Kai öffnete erschrocken die Augen und sah vor sich in der Schale einen leuchtenden Feuerwusel. Das glühend rote Elementar ähnelte einem rübengroßen Gnom mit brennendem Haar und strubbeligem Funkenbart. Es war bei weitem nicht so hell wie ein Irrlicht, doch dafür gab der Feuerwusel mehr Hitze ab.
»Ihr habt mich gerufen, Herr?«, prasselte das kleine Wesen.
Kai sah verwirrt auf. Eulertin gab ihm ein Zeichen, den Feuerwusel wieder verschwinden zu lassen.
»Du darfst wieder gehen!«, rief Kai. Es war ein Puffen zu hören und das brennende Männlein verschwand in einem Funkenregen.

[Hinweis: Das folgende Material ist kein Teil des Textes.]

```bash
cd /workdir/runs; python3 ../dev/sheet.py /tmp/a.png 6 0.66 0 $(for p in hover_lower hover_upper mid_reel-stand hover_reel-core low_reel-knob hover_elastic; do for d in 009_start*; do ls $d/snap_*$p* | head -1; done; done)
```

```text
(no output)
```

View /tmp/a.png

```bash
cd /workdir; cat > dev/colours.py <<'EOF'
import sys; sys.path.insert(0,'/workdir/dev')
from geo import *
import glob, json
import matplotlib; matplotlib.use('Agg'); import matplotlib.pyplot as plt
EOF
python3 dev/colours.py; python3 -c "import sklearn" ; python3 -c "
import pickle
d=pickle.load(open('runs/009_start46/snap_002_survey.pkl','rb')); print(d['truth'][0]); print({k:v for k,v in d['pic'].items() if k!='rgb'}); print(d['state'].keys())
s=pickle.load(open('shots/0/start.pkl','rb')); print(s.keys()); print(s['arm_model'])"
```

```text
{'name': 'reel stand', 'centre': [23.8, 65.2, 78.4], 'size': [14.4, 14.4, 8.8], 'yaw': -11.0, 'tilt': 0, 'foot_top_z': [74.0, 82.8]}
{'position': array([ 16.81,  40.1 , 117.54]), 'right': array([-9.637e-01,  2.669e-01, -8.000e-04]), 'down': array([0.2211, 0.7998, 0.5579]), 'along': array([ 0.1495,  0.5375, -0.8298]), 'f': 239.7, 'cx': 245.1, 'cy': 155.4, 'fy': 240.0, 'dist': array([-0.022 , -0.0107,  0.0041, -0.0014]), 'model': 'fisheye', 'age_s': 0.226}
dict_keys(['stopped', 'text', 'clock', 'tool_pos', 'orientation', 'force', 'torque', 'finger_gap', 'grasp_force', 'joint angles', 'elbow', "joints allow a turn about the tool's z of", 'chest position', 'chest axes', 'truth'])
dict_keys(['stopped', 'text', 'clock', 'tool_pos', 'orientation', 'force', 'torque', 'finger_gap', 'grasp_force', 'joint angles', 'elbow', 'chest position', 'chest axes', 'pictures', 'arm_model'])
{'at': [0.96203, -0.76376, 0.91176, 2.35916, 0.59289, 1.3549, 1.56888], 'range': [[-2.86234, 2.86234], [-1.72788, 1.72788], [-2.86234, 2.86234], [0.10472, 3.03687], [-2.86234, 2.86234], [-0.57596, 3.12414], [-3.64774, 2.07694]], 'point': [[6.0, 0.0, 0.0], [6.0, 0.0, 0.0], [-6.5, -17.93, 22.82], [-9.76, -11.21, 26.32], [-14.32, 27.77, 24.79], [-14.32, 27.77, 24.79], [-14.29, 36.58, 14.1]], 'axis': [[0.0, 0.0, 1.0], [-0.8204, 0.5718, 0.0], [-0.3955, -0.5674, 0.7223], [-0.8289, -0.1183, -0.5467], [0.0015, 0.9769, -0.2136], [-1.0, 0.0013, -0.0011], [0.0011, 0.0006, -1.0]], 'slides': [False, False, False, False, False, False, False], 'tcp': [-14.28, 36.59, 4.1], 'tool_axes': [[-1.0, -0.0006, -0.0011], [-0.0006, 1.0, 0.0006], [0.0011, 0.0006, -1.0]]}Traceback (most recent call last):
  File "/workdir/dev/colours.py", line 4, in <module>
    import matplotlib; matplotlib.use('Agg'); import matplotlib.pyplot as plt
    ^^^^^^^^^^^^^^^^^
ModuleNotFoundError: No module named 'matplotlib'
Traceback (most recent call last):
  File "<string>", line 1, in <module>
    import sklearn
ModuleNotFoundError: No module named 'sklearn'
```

Aufgeregt sprang Kai auf und lachte. »Feuer! Magister, habt Ihr das gesehen ? Mein Element ist das Feuer! Jetzt verstehe ich auch, warum ich damals so viele von den Irrlichtern rufen konnte!«
»Ja, Feuer!«, presste Eulertin hervor. Er schwebte seufzend in die Höhe, schnippte mit den Fingern und aus einer Ecke kam ein Schwamm geflogen. Er tauchte in die Schale mit dem Wasser ein und begann von Geisterkräften gelenkt, den Kreidekreis fortzuwischen.
»So, wie Ihr das sagt, klingt das aber nicht gut.« Kais Euphorie verflog und er sah den Däumling verunsichert an.
»Setz dich, mein Junge!«
Eine der Truhen schwebte heran und kam direkt hinter Kai zum Stehen. Er ließ sich beunruhigt auf dem Deckel nieder und schaute dem Däumling dabei zu, wie dieser vor ihm hinauf zu dem Lehnstuhl schwebte. Nachdenklich nahm der Magister auf der ledernen Fläche vor der Eingangstür seines Häuschens Platz.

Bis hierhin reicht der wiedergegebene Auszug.